Avec le portrait de quelques enseignantes et pionnières du féminisme entrées en politique avec l’affaire Dreyfus, l’historienne Mélanie Fabre remet la question de l’éducation et de l’école publique au centre de l’émancipation sociale et politique.

En 1881, lors d'une conférence prononcée devant des institutrices, Pauline Kergomard déclare : « L’endroit désigné pour faire la démocratie, c’est l’école. » 
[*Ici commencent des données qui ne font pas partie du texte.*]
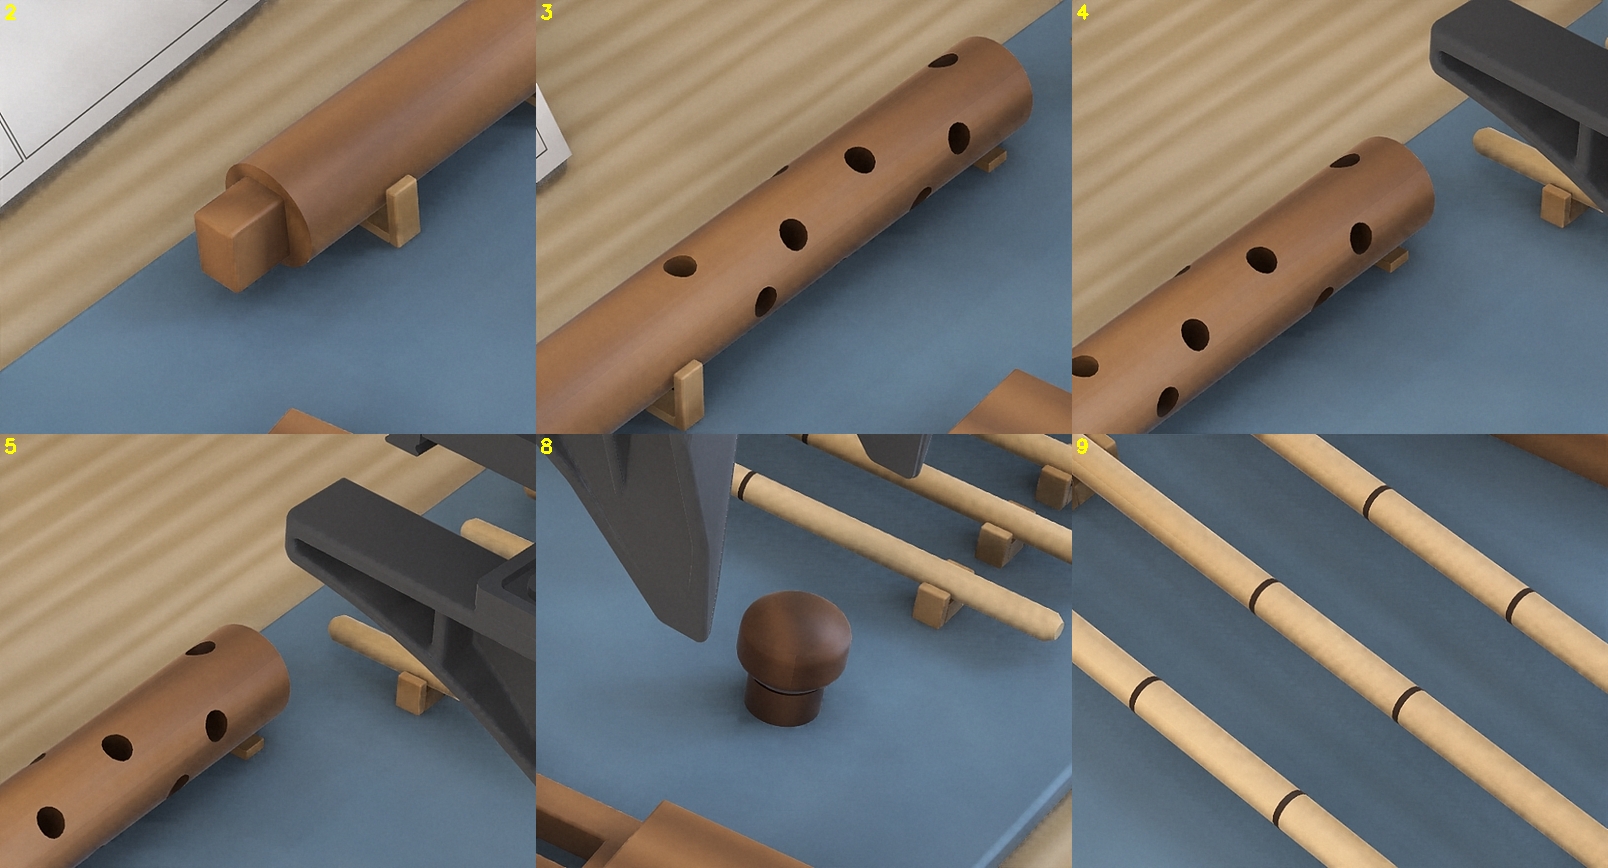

Cette phrase, précise Mélanie Fabre, pourrait être l’adage des intellectuelles qu’elle a étudiées : « Elles font du système scolaire un levier majeur de transformation sociale. Pour elles, l’école cristallise des engagements multiples, pour plus d’équité sociale, pour plus d’égalité entre les sexes, pour la construction d’un monde pacifique, et ce, dans un combat contre tous les obscurantismes. »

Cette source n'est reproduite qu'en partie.